A pescadora Denise Miranda, moradora da Ilha da Torotoma, diz que o evento foi muito proveitoso para as mulheres que atuam na pesca, por muito tempo foram excluídas dos movimentos e que por muitas vezes se excluiram por não participar de reuniões e da criação de leis, entre outras questões. "A gente tinha que aceitar essas leis porque a gente não tinha voz. Nos dias atuais, a gente começa a ser muito procurada para opinar e para participar dos eventos. Temos mulheres que estão, cada dia mais, crescendo no meio da pesca e isso é muito importante para a categoria. Começamos a ter visibilidade, mais coragem e autonomia de fala para de protestar quando não concordamos com alguma proposta ou quando as leis não pensam em nós. Esse evento traz isso, muito de fala, muito de pertencimento, de a gente se enxergar dentro do nosso território. Sou da Torotama, minha comunidade é uma comunidade tradicional de pesca e moro nesse território, esse território é nosso, a gente tem que valorizar e pertencer a ele", afirma Denise.

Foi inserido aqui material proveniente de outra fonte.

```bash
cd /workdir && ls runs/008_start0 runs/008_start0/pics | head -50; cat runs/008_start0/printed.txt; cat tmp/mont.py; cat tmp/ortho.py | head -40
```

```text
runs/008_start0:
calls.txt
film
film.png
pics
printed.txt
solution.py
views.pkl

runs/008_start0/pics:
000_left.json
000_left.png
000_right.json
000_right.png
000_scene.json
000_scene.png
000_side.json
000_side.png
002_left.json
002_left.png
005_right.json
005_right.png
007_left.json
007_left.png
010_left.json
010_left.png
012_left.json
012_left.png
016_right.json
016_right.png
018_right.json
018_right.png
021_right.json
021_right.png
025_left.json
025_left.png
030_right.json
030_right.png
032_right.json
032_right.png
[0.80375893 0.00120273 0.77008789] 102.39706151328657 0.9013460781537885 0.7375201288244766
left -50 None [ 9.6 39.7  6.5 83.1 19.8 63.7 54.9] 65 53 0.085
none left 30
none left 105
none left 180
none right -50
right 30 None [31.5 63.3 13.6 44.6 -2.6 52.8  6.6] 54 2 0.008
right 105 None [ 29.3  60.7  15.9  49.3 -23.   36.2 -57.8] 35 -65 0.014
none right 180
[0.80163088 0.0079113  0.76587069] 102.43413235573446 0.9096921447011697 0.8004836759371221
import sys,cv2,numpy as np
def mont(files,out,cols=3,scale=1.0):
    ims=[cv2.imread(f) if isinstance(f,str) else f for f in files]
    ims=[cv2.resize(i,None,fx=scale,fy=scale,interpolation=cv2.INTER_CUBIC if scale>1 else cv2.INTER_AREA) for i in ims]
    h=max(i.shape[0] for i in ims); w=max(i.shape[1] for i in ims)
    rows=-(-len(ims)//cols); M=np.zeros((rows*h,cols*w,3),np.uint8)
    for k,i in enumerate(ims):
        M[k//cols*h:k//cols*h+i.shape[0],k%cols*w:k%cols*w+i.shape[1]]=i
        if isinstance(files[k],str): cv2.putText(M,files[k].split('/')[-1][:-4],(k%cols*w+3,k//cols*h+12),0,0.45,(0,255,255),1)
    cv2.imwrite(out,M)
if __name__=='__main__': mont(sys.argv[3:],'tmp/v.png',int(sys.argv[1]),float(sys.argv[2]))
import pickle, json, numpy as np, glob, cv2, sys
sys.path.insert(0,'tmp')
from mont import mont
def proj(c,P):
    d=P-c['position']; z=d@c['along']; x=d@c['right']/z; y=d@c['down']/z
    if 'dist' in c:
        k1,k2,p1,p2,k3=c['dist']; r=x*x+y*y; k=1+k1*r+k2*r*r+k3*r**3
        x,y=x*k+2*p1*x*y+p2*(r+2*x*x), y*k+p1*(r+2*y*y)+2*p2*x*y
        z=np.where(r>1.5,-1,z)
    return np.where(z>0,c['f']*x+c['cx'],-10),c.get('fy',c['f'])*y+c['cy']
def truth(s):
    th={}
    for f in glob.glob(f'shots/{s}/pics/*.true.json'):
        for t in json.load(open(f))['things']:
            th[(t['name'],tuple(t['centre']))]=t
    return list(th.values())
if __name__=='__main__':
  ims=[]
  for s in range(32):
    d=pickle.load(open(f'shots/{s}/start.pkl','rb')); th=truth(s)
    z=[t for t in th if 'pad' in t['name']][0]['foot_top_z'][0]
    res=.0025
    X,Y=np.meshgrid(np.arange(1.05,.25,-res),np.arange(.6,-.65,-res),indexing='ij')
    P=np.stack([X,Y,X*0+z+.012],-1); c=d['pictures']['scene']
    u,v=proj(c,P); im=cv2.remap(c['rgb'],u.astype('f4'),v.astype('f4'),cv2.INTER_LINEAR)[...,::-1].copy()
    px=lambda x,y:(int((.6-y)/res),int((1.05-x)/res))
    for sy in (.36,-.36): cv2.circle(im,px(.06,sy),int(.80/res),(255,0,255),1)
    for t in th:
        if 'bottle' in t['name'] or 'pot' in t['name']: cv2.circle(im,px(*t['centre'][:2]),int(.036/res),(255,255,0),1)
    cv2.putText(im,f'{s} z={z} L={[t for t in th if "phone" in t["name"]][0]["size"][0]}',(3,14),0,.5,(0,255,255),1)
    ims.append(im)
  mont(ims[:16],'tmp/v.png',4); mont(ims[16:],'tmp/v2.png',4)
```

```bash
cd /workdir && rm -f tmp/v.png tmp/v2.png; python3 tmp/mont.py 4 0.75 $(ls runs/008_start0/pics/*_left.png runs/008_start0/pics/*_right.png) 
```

Viviane Alves, pescadora da Ilha dos Marinheiros, diz que esse tipo de encontro é necessário para alinhar ideias, mas segundo ela, ainda falta muito. "Hoje estamos usando um espaço que também é nosso, mas também queremos espaço para nossos filhos. Precisamos que eles adentrem esse espaço. Somos de comunidades tradicionais que são distantes e nossos filhos precisam ter acesso a universidade, porém não temos transporte público e fica difícil para nós, pais e mães, mantermos nossos filhos na cidade, pois precisam ter um lugar para morar e pagar aluguel. Nesse sentido, ainda nos falta melhorar muito", afirma a pescadora.
Sobre o MARéSS
O MARéSS é um laboratório interdisciplinar que busca entender os sistemas socioecológicos marinhos, integrando conhecimentos de ecologia, biologia, oceanografia, antropologia, sociologia e economia. As linhas de pesquisa incluem ecologia e conservação de ecossistemas marinhos; dinâmica de populações e comunidades marinhas, impactos humanos sobre os ecossistemas marinhos e desenvolvimento sustentável e governança de recursos marinhos. Também desenvolve projetos de extensão e transferência de tecnologia, buscando contribuir para a gestão sustentável dos recursos marinhos e a melhoria da qualidade de vida das comunidades costeiras.